Además de la inspiración para el ganador del Nobel de Literatura, Guatemala le debe a las Verapaces, la Alta y la Baja, muchas de sus riquezas naturales. El clima está dominado todo el año por el chipi chipi, una llovizna perenne que le da una atmósfera propia al recorrido entre montañas para llegar a las grutas de Lanquín, a los parques nacionales Lachuá y Semuc Champey, además del biotopo Mario Dary, reserva protegida para la supervivencia del quetzal, ave nacional. Esta zona aloja también a varias etnias nativas, que hablan en su mayoría el idioma qeqchí.

“El trópico es el sexo de la tierra”, dice Asturias en el inicio de Leyendas de Guatemala: una región de agua y fuego, rica en montañas y volcanes, con acceso al océano Pacífico y al Atlántico; su flora huele a fruta madura los 12 meses del año y su fauna incluye tigres, coyotes, guacamayas y pizotes. La diversidad del país es al mismo tiempo la condena. Apenas en dos siglos de historia abundan las guerras, gobiernos militares, dictaduras y golpes de Estado, con la complicidad del pueblo campesino que no logra desembarazarse de la sumisión ante los gritos del capataz. Además, el cinturón central del continente es zona frecuente de terremotos, erupciones volcánicas y huracanes, como Eta, que afectó a la región hace unas semanas.

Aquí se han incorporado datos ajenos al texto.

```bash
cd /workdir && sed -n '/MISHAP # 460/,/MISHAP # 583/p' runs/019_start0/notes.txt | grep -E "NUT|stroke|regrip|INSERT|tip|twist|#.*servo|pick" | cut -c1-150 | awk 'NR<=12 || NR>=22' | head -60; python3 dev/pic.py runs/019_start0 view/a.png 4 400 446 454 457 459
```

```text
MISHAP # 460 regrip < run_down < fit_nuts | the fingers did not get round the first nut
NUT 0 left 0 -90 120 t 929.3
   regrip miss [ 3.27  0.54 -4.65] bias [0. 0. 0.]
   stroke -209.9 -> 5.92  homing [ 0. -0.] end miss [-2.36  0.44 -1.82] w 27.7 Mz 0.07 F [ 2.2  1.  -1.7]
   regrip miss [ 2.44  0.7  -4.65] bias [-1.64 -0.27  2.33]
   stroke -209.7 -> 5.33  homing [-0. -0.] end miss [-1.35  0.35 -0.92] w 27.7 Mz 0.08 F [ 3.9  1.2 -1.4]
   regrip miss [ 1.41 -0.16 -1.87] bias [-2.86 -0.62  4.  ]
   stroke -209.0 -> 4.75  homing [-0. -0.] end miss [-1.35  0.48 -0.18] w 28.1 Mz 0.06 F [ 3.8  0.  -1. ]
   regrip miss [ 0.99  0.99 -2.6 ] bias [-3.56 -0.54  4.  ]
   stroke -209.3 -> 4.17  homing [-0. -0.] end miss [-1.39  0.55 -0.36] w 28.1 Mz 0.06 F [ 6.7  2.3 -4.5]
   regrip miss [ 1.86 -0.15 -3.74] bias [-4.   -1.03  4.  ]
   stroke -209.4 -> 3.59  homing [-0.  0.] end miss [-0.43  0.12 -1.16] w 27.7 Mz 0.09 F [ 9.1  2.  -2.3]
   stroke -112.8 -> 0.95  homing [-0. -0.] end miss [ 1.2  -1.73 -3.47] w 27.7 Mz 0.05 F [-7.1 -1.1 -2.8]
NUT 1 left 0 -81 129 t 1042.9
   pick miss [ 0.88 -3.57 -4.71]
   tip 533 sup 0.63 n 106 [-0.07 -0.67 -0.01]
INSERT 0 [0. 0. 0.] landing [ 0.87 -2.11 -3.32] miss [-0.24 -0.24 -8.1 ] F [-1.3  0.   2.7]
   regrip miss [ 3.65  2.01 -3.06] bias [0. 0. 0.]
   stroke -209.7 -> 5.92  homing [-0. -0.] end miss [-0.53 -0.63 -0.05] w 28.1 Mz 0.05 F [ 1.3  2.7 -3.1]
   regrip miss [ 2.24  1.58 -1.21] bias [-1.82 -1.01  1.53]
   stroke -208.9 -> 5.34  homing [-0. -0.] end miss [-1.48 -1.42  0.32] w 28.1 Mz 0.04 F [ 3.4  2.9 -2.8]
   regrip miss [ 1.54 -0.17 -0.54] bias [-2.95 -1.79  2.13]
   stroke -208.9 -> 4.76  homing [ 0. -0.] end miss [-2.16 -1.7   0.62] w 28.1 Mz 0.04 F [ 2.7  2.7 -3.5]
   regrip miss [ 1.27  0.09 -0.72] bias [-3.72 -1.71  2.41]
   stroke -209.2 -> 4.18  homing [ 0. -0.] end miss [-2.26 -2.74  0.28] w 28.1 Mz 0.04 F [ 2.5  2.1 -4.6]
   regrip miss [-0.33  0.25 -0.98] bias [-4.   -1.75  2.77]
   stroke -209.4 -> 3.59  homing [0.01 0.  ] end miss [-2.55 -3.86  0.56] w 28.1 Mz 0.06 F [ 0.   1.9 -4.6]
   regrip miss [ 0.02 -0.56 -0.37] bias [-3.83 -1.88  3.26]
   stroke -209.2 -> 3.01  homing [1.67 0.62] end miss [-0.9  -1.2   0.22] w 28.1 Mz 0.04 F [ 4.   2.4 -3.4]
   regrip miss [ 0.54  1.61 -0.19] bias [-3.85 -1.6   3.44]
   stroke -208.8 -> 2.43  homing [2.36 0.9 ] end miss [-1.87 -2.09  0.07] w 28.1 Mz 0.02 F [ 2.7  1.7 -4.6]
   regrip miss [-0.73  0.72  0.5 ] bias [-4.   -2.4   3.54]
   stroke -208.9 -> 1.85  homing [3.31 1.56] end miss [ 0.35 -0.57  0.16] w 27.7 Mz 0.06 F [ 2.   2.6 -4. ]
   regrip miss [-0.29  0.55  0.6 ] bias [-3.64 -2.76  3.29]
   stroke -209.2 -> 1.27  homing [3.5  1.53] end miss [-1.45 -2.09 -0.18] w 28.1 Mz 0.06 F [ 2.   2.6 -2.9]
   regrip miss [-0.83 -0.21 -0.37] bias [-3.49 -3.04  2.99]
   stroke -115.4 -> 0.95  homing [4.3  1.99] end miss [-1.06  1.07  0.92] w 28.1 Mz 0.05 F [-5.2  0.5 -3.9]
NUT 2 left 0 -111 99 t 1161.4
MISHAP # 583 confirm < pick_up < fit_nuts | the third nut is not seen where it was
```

Miles de personas quedaron incomunicadas en Alta Verapaz, pero también en Quiché, Izabal, Zacapa y Chiquimula, por el desborde de ríos que han inundado muchos pueblos. Hay puentes y carreteras destruidas. Comunidades enteras han quedado soterradas bajo los cerros. No hay electricidad en varios departamentos. Tampoco hay carreteras viables por los hundimientos de tierra. La ayuda debe llegar en helicópteros que planean por terrenos inundados y lanzan sacos de víveres como botellas al mar. Los árboles han sido arrancados por el viento y los troncos flotan junto con las láminas que alguna vez fueron techos.

Las zonas de cultivo de maíz, tomate, arroz y café, único medio de ingreso de los habitantes, están anegadas, echando a perder lo poco que se había podido rescatar en un año nefasto. El gobierno reconoce su impotencia para llegar a las zonas más apartadas mientras los muertos empiezan a contarse por cientos, los desaparecidos por miles, y las familias que han sido obligadas a evacuar su casa y sus posesiones son decenas de miles, que huyen con el agua hasta la cintura o en botes comandados por militares. Lo mismo sucede en Nicaragua, Honduras y El Salvador. La gente se alberga en iglesias o escuelas, todos abarrotados. Resulta ridículo insistir en el distanciamiento social cuando la segunda ola del coronavirus es inminente.

En el país ya nadie se inmuta. Pasó lo mismo en 1998 con el huracán Mitch, en 2005 con el Stan, y es algo “natural” que volverá a suceder, hasta que quienes lo hemos vivido desaparezcamos, y a las próximas generaciones les genere sorpresa cuando lo vivan por primera vez. Luego, el virus de la indolencia los infectará y todo seguirá igual.

El sol ha vuelto a salir en la región. Eta se dirige hacia Cuba y la Florida en Estados Unidos. Las inundaciones irán cediendo de a poco mientras dan paso a los brotes de infecciones gastrointestinales que siempre les suceden. El gobierno seguirá lanzando sacos de víveres a los campos de fútbol convertidos en piscinas de agua chocolatada mientras los habitantes de la capital afinan los preparativos para inaugurar, “en forma virtual”, la temporada navideña.